15. WAIVERS AND AMENDMENTS
(a) Either Party’s failure to insist on the performance by the other Party of any term or failure to exercise any right or remedy reserved in the Agreement, or either Party’s waiver of any breach or default under the Agreement by the other Party shall not, thereafter, waive any other terms, conditions, rights, remedies, breaches or defaults, whether of the same or a similar type or not.
(b) No term or provision under the Agreement may be waived, amended or modified except pursuant to an agreement or agreements in writing entered into by the Parties.
If any term or provision of the Agreement is found to be invalid, illegal or unenforceable in any jurisdiction, such invalidity, illegality or unenforceability shall not affect any other term or provision thereof or invalidate or render unenforceable such term or provision in any other jurisdiction.
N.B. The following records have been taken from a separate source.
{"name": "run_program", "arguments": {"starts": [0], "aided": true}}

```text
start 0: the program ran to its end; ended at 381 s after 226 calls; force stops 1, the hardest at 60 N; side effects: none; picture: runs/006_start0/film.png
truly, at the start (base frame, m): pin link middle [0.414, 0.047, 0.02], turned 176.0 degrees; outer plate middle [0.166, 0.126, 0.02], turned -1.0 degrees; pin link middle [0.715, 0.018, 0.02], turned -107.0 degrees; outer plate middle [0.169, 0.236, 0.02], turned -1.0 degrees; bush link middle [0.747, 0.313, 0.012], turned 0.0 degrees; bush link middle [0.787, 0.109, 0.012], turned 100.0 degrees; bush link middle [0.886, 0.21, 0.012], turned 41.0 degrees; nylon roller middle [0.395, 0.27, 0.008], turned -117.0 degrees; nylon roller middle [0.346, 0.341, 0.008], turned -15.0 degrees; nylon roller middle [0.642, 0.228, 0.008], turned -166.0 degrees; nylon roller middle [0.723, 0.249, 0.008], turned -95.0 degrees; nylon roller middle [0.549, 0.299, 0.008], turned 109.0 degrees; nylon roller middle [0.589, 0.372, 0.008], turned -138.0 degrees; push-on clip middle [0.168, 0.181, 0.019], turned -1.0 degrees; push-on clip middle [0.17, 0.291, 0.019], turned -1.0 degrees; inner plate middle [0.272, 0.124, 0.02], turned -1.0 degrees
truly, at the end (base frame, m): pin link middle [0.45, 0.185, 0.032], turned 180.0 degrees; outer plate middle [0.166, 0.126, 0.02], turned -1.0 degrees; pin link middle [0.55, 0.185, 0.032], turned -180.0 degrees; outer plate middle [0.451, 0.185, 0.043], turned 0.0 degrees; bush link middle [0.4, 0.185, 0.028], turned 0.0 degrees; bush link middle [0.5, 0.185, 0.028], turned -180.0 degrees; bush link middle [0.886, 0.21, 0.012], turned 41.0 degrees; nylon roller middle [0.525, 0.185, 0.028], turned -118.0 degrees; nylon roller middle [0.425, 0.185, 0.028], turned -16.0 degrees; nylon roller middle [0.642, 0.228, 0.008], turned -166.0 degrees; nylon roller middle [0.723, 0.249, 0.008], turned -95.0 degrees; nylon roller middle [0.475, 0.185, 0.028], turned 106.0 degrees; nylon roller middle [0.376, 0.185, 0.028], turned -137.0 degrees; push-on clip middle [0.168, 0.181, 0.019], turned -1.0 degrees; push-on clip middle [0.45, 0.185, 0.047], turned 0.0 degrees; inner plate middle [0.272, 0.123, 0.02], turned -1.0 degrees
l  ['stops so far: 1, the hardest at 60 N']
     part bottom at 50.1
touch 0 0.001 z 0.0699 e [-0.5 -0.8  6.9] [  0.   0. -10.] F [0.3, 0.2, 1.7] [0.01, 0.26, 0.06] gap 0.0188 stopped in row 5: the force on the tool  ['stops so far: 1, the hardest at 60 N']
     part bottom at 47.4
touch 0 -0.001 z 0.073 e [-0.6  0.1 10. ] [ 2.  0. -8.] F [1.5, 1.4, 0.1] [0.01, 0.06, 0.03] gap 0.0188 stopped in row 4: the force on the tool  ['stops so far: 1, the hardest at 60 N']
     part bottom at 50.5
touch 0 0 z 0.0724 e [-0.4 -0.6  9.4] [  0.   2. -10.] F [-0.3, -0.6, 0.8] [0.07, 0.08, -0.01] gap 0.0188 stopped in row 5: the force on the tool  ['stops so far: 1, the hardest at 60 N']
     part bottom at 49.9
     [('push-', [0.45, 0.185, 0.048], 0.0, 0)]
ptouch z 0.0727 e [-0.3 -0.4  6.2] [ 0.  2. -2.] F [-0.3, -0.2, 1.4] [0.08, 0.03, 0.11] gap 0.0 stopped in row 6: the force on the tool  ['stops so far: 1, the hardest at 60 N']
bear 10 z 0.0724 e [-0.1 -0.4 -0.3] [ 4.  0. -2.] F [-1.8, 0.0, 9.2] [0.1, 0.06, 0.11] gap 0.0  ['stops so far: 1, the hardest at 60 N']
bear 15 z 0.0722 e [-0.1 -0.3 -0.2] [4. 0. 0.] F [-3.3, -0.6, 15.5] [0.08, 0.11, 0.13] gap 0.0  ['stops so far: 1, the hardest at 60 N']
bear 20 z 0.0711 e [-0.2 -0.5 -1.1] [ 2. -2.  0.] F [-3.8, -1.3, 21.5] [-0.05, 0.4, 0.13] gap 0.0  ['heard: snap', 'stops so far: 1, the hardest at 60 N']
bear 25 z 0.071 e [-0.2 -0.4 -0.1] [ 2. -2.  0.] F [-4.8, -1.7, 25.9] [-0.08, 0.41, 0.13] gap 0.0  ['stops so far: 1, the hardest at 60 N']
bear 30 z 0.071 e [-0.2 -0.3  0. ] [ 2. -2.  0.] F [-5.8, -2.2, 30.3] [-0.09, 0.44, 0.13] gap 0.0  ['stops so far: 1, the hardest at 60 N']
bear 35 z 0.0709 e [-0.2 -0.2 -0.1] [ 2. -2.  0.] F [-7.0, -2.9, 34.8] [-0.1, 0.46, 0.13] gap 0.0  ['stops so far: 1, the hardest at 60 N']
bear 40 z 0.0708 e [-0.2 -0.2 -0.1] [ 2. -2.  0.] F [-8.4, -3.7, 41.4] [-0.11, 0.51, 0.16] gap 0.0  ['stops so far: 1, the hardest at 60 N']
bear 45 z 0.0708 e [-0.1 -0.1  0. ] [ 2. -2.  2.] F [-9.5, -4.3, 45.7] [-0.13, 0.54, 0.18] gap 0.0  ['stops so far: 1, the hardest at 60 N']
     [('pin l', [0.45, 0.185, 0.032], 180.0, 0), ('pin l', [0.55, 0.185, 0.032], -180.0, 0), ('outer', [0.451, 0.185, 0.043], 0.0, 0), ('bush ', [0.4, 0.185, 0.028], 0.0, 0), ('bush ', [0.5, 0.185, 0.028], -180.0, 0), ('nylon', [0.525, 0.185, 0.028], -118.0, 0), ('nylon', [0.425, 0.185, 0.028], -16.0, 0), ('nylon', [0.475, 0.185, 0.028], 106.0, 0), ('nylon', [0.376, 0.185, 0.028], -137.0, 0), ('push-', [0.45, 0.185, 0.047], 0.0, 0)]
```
Upon such determination that any term or provision is invalid, illegal or unenforceable, the Parties shall negotiate in good faith to modify the applicable terms or provisions of the Agreement so as to effect the original intent of the Parties as closely as possible in a mutually acceptable manner in order that the transactions contemplated by the Agreement be consummated as originally contemplated to the greatest extent possible.
17. COUNTERPARTS; EFFECTIVENESS
The Agreement and any amendments, waivers, consents or supplements thereto may be executed in counterparts, each of which shall constitute an original, but all of which when taken together shall constitute a single contract. Delivery of an executed counterpart of a signature page to the Agreement by facsimile or in electronic (“pdf” or “tif”) format shall be effective as delivery of a manually executed counterpart of the Agreement.